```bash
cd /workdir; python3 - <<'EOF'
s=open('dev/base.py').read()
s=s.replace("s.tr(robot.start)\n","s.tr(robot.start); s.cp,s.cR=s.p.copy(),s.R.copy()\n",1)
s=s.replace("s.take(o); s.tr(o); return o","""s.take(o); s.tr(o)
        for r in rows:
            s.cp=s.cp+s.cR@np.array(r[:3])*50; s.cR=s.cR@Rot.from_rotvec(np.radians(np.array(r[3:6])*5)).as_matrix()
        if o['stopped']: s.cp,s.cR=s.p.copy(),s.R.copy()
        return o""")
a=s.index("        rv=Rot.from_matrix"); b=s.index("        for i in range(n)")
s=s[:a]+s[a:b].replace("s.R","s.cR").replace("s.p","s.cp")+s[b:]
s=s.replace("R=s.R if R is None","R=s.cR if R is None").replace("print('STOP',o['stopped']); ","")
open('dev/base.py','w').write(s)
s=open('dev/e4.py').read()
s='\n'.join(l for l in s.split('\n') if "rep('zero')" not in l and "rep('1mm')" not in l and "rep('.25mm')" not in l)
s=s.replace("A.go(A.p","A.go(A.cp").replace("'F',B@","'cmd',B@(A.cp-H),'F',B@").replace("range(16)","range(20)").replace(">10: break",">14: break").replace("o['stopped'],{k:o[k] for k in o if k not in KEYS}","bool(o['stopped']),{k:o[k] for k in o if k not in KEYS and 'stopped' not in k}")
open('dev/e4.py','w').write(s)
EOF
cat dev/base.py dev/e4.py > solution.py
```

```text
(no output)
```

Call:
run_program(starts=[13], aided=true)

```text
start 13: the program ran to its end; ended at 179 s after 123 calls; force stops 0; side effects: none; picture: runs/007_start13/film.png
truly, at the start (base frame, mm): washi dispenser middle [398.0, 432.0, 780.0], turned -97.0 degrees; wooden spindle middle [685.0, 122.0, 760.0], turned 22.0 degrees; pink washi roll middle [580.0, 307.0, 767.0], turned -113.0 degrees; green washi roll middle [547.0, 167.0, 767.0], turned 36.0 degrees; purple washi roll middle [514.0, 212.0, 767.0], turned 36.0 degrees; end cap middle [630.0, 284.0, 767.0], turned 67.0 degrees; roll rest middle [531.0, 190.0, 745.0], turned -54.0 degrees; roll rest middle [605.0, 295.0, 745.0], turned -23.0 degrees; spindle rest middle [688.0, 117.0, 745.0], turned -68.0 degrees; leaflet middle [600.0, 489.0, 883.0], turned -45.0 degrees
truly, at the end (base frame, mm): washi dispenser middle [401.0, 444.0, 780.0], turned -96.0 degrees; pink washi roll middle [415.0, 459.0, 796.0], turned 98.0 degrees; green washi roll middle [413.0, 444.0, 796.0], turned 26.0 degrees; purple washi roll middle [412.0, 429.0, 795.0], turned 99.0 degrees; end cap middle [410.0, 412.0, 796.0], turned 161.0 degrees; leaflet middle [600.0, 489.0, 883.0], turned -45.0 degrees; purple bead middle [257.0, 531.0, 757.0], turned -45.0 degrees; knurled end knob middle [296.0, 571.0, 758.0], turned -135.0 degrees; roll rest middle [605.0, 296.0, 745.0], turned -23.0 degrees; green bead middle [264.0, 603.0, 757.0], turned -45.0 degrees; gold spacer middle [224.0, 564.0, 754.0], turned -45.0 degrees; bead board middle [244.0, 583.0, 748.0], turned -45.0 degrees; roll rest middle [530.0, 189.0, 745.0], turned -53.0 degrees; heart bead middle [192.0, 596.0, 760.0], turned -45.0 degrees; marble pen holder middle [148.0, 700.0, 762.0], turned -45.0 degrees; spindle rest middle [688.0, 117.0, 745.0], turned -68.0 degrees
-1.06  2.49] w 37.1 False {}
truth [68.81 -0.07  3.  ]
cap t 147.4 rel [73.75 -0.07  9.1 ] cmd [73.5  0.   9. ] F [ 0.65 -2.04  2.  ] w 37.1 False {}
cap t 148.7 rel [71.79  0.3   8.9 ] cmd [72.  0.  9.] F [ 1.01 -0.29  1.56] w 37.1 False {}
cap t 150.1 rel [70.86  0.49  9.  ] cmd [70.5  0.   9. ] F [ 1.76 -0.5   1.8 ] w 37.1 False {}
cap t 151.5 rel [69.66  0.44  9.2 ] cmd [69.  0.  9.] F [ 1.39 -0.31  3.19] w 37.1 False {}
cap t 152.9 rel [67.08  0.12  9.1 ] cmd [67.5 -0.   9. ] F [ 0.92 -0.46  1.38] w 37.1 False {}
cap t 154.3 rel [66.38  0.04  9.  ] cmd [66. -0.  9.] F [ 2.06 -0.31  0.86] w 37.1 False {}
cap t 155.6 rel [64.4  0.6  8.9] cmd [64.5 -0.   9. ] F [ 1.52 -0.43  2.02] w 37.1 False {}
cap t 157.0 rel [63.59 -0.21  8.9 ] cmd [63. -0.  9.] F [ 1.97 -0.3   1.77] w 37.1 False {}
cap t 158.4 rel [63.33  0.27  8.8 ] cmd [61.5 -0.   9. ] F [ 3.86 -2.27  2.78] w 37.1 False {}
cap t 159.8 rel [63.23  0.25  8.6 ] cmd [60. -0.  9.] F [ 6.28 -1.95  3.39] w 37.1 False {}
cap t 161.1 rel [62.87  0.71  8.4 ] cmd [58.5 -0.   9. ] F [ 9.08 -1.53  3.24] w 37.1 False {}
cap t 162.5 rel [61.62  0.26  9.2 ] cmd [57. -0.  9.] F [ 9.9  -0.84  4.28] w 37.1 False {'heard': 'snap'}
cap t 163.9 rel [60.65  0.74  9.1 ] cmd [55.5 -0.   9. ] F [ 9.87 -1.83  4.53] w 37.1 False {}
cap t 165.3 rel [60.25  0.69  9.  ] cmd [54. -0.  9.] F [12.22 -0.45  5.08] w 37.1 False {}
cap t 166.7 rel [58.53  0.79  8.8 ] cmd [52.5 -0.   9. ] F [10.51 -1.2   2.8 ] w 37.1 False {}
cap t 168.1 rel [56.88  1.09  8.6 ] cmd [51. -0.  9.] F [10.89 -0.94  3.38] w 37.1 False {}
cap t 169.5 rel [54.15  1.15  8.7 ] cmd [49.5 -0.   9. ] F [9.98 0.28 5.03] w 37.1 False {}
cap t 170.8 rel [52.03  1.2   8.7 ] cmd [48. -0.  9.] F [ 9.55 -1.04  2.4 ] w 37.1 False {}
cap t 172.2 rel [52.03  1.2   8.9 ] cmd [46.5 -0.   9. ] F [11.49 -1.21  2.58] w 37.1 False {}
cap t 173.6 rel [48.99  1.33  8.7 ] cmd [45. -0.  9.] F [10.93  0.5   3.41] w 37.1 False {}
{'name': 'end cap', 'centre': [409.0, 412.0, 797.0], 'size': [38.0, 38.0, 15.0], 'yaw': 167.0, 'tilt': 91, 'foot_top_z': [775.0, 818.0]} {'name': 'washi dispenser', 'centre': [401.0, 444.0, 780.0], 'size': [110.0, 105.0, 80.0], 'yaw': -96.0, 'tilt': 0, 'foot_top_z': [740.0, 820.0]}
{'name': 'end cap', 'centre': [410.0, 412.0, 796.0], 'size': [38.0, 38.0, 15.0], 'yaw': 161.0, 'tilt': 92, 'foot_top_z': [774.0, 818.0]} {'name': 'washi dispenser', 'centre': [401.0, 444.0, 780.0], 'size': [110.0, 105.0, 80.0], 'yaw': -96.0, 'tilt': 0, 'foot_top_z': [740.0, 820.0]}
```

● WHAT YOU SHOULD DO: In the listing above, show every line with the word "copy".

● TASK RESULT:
s=s.replace("s.tr(robot.start)\n","s.tr(robot.start); s.cp,s.cR=s.p.copy(),s.R.copy()\n",1)
        if o['stopped']: s.cp,s.cR=s.p.copy(),s.R.copy()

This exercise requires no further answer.